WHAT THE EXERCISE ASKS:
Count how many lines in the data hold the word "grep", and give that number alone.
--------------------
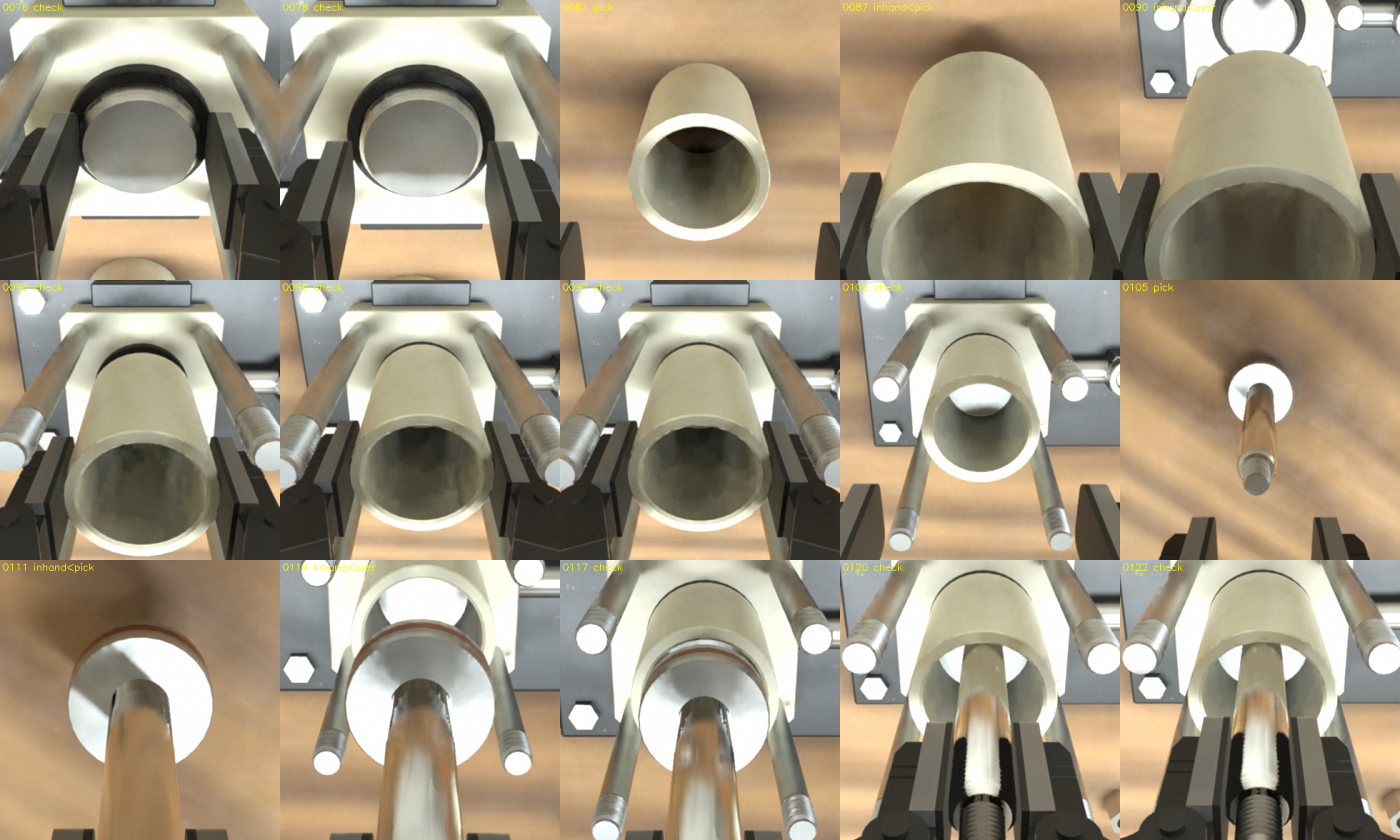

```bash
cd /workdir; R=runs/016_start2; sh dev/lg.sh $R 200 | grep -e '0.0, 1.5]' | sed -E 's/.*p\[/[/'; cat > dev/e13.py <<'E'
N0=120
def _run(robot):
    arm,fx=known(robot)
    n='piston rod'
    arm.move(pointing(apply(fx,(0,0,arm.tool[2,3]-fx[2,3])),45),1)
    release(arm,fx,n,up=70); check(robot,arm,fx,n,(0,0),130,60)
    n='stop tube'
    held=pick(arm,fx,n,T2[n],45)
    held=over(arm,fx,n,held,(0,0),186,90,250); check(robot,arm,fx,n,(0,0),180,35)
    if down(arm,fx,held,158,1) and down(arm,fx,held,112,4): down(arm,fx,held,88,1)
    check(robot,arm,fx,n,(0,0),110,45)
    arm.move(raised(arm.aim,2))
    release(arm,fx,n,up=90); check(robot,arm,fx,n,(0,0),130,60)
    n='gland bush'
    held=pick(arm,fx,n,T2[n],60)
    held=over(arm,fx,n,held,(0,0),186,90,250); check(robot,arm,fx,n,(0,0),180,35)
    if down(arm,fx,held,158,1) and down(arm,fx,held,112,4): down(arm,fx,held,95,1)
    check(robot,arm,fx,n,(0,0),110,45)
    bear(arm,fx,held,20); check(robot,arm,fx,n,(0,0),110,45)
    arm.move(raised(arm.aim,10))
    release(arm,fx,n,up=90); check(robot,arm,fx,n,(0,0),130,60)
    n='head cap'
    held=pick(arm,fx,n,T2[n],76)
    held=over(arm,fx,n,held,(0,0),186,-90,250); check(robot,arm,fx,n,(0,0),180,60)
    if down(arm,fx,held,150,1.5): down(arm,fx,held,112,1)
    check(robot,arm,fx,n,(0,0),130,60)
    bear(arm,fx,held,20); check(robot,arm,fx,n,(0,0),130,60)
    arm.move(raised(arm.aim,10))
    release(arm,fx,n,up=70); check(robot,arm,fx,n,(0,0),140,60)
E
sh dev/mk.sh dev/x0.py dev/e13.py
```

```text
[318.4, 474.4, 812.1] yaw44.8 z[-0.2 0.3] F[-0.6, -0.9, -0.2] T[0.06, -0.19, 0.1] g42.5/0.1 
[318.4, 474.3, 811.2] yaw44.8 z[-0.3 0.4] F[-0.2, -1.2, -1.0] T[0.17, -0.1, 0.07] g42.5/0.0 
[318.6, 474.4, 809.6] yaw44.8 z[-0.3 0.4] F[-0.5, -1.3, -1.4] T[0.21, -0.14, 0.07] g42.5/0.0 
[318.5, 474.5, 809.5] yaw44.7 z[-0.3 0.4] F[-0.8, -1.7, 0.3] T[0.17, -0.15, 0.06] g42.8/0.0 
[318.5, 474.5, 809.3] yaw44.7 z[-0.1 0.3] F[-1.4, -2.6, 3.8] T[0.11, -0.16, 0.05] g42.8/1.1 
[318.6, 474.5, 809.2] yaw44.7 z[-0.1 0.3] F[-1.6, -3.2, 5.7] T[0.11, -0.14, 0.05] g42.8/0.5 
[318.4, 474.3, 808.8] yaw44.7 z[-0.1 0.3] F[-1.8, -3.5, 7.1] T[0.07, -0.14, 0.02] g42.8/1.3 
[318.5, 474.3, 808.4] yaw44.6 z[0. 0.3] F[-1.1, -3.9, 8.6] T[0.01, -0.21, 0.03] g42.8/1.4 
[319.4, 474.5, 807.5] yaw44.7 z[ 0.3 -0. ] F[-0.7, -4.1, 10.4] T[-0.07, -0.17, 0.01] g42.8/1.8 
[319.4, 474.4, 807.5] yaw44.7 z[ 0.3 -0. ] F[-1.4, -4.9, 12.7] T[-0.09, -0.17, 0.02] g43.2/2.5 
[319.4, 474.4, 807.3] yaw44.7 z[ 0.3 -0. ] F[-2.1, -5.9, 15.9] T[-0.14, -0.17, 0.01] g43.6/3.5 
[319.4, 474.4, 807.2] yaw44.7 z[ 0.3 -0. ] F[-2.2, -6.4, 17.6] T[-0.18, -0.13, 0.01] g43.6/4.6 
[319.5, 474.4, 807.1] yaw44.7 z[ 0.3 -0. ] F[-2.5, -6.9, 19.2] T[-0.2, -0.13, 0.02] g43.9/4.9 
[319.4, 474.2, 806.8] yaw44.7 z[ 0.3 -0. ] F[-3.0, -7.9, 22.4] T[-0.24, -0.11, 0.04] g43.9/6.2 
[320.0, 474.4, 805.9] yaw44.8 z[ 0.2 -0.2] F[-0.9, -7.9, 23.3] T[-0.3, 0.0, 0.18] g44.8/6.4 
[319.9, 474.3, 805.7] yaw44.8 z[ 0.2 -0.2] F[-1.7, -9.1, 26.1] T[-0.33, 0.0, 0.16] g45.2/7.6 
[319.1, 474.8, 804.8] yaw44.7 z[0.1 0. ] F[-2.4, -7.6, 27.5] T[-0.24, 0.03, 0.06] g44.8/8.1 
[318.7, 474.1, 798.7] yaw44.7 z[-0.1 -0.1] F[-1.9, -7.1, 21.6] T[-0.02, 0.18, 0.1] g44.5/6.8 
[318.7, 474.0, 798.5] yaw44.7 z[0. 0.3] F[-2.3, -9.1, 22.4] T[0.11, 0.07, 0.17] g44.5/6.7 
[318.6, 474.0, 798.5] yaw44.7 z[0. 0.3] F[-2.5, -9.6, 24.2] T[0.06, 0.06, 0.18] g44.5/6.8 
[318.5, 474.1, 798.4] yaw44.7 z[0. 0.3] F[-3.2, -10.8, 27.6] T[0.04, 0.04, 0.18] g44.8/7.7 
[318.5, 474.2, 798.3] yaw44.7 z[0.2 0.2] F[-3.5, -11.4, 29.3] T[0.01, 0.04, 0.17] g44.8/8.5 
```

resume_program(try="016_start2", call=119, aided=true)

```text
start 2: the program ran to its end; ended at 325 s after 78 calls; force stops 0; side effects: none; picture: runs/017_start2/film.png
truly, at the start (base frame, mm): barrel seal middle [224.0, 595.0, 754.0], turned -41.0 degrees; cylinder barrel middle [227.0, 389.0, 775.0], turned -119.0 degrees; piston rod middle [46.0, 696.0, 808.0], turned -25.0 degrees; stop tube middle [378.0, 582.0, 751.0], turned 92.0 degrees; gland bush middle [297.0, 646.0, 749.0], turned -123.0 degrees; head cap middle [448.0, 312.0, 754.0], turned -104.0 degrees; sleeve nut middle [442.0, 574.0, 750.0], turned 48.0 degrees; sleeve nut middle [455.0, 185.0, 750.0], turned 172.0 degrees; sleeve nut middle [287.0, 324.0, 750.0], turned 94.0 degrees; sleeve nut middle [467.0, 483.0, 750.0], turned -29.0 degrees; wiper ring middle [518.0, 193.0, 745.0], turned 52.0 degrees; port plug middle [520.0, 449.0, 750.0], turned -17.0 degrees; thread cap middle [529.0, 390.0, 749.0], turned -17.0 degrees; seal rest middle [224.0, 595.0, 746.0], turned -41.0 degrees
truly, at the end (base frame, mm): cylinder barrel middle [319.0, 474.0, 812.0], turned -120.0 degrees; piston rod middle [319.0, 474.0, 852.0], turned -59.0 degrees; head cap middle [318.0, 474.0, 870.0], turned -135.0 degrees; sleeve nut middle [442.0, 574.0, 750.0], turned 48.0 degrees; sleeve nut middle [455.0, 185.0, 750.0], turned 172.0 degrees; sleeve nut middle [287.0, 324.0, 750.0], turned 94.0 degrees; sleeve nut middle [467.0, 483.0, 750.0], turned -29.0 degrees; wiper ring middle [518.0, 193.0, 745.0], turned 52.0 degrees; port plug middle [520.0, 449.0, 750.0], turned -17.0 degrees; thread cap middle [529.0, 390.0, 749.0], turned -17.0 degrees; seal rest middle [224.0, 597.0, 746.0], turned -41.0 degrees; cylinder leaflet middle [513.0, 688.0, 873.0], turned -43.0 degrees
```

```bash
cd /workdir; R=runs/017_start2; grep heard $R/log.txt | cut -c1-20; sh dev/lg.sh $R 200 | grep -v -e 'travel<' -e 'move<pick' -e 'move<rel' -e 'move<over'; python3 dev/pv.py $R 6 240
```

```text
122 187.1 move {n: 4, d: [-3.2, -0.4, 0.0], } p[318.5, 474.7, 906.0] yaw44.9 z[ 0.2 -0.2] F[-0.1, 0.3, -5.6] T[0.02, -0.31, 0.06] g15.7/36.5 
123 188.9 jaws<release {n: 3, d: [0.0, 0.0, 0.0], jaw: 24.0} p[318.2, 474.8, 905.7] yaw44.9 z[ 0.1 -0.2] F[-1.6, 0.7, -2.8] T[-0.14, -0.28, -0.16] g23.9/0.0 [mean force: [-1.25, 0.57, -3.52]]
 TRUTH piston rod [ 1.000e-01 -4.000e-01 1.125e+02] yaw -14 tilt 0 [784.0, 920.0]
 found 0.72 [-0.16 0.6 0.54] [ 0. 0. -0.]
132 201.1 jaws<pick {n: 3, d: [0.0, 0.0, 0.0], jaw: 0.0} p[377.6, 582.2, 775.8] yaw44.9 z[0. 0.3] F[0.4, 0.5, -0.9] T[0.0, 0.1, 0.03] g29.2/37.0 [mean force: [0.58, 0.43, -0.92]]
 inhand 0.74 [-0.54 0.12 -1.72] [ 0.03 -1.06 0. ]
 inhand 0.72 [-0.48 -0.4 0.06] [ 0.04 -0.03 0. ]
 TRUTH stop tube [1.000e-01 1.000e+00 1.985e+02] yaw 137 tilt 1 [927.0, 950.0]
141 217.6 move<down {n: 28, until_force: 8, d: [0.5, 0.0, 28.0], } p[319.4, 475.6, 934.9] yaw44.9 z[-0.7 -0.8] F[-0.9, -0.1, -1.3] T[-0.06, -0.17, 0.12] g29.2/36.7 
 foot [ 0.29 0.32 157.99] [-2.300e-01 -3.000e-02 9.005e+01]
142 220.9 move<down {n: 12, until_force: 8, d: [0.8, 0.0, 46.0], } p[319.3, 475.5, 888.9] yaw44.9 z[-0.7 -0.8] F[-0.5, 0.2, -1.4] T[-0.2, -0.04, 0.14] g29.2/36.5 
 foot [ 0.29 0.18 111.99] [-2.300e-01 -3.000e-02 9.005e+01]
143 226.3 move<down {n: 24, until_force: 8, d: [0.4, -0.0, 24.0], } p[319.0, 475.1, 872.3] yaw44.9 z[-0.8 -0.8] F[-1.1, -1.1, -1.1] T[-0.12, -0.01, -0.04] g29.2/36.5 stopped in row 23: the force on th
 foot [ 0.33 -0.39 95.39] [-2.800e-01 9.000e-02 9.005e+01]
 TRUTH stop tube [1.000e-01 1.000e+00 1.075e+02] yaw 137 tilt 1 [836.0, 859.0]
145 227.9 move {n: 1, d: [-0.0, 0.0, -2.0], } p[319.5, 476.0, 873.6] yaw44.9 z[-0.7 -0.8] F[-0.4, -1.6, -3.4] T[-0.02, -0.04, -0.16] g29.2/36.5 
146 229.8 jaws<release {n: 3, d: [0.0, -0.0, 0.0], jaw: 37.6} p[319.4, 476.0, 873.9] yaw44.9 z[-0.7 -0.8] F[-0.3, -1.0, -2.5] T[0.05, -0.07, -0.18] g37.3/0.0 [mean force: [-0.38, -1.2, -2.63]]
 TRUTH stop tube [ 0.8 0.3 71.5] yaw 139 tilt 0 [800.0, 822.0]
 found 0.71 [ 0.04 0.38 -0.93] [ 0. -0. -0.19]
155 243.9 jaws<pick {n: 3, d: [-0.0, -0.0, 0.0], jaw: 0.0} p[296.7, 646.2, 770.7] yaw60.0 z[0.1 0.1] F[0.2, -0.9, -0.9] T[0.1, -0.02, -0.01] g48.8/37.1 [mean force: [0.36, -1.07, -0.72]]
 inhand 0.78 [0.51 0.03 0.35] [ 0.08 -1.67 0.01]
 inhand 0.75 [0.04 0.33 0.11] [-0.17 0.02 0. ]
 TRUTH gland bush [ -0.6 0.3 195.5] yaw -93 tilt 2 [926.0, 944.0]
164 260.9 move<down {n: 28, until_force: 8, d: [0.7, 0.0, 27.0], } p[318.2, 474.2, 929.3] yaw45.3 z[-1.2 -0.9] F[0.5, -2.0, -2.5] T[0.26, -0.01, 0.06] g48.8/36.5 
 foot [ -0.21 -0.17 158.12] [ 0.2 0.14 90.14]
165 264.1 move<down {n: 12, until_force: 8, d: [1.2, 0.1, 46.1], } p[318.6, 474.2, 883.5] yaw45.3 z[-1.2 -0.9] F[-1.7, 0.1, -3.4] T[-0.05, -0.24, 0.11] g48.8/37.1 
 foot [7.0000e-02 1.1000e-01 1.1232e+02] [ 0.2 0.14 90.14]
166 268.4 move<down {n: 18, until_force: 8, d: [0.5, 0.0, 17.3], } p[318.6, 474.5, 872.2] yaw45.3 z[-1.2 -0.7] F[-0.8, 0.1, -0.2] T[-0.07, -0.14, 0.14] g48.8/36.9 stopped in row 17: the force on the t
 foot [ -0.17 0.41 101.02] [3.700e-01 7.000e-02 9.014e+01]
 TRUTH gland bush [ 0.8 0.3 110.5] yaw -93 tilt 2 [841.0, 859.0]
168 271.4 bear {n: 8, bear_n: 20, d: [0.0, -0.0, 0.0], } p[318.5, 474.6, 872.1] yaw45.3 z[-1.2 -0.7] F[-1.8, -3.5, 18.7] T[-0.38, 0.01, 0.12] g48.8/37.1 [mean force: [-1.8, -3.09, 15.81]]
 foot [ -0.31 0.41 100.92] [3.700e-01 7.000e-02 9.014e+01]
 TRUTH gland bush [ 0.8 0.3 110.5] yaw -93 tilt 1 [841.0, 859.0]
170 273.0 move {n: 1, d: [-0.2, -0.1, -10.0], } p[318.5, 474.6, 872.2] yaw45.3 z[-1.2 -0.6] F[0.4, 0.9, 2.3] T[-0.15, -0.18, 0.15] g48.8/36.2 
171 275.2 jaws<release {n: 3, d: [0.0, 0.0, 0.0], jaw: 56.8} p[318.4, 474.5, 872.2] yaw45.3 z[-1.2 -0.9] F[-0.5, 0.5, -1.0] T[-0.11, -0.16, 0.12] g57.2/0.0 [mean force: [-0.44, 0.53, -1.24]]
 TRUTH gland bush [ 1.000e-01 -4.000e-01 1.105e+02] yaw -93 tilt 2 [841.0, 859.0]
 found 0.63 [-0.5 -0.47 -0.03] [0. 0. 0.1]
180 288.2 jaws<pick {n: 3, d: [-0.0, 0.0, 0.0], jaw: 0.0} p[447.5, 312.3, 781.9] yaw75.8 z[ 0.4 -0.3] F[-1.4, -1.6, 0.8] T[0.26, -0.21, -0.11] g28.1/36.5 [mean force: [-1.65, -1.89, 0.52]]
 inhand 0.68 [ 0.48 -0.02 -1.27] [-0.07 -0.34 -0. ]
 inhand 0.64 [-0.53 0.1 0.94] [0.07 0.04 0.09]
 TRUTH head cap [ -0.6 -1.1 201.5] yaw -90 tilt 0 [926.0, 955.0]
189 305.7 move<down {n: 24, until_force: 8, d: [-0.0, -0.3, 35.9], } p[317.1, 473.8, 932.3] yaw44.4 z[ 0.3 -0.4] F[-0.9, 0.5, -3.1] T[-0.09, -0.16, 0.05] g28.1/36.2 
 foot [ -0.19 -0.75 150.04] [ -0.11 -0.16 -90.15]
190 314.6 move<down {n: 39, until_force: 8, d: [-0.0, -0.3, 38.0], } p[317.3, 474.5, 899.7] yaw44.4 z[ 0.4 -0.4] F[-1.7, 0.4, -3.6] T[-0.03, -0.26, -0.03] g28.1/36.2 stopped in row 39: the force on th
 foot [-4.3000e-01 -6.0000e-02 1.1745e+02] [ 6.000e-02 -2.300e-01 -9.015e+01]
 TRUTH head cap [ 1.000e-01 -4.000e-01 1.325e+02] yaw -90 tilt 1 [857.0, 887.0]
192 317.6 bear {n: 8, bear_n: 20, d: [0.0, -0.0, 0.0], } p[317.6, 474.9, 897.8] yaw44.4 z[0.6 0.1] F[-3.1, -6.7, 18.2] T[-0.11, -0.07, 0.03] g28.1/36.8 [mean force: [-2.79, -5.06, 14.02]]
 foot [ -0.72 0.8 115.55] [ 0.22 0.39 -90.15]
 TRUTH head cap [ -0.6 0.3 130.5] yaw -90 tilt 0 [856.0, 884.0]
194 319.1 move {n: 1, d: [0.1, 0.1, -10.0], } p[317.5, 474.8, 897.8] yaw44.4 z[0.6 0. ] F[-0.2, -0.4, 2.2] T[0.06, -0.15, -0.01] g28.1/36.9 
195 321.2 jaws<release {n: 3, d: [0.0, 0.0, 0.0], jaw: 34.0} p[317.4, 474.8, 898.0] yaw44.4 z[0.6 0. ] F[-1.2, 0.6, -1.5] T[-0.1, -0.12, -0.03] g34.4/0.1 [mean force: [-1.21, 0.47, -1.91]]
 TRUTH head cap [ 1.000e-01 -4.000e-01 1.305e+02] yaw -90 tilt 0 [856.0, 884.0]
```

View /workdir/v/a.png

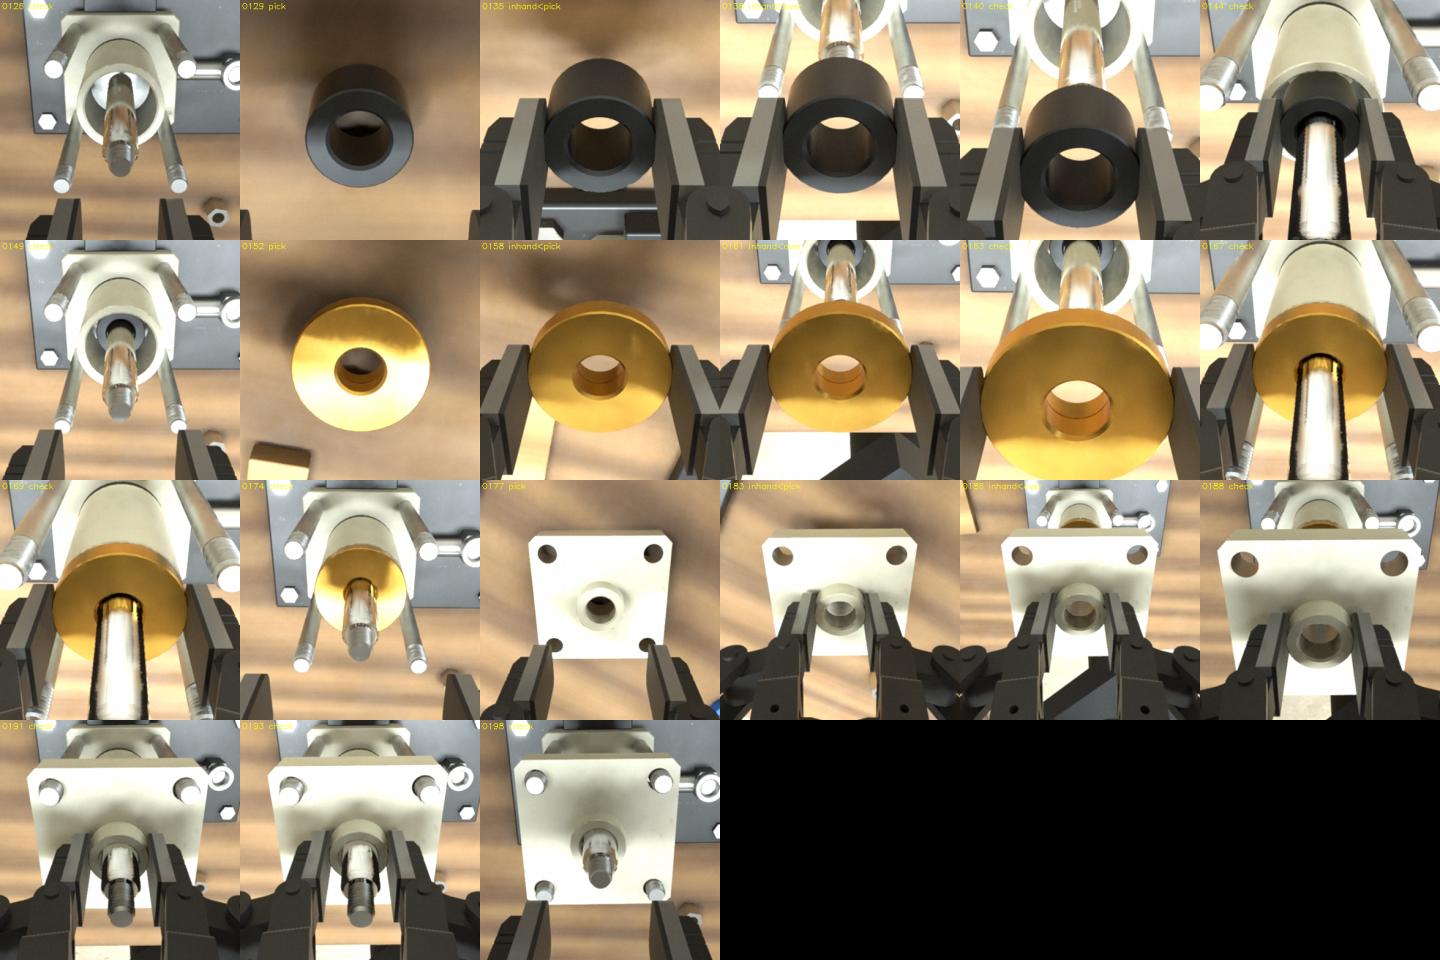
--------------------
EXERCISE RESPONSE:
2